The announcement that there will be no club rugby in South Africa in 2020 has not only come as a big blow to aspiring rugby players out there, but also passionate fans of the sport all over the Western Cape.
For a number of people in our local communities, club rugby on a Saturday is a chance to escape the pressures of everyday life.
It’s a chance to hook up with like-minded people who support the same cause - wanting their local team to give them something to be excited about until next weekend.
Club rugby is more than just a game, it’s a central point where communities band together.
And with the coronavirus lockdown having isolated us for so long, a club match or two would have been a welcome social and mental relief for a lot of people out there.
Still, we understand safety comes first and it is for the better that we keep social events to a minimum for now and the foreseeable future.
But for the big club fans out there, I feel your pain.
On to the players.
And if this decision is a bitter pil to sluk for fans, it is doubly so for players.
I know of club players who have worked extremely hard to maintain their conditioning during lockdown.
The announcement that all their hard work was for nothing will undoubtedly be a big mental blow to a number of players and I just hope we don’t lose some of our more talented club stars because of this cancellation.

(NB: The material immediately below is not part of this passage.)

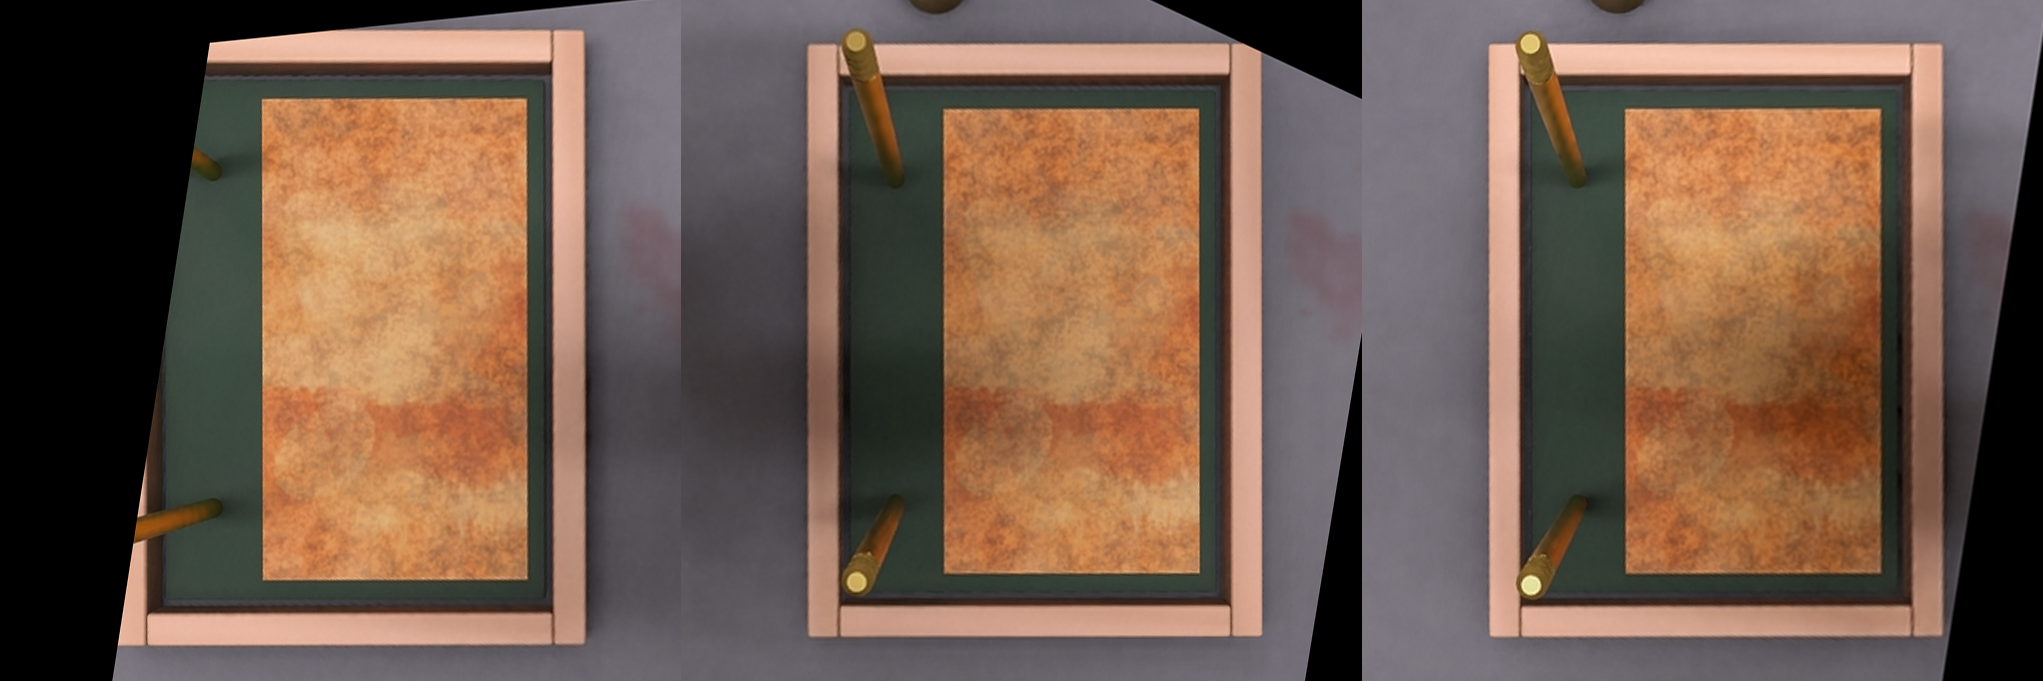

Spare a thought for the Currie Cup First Division teams who will also not be playing rugby this year.
Our neighbours, Boland, will have absolutely no rugby this year - not club rugby nor provincial games.
For professional players, it means a full year without work.
And this is where it starts to get tricky for the guys at the top.
With only eight professional teams set to play rugby this year, plus their U21s, I foresee a serious problem in 2021.
Traditionally rich in rugby talent, the game in South Africa will face its biggest survival challenge next season.
Remember, the biggest tournament in schoolboy rugby, the Craven Week, was also cancelled for the year.
That means your schools’ feeder system, your club system and your First Division system have all had the plug pulled on them.
And with professional unions only allowed to contract up to 45 players for the year, I find it tough to see where they will find the ready-made talent that will be on par when injuries do happen.
South African rugby needed this season. It would have been a season where club players possibly would have gotten more of a look-in if injuries struck.
Instead, they are now disheartened, with niks to look forward to.
All-in-all, South African rugby is facing a challenge it has never faced before and I reckon 2021 will be a seriously tough year for all involved in the sport.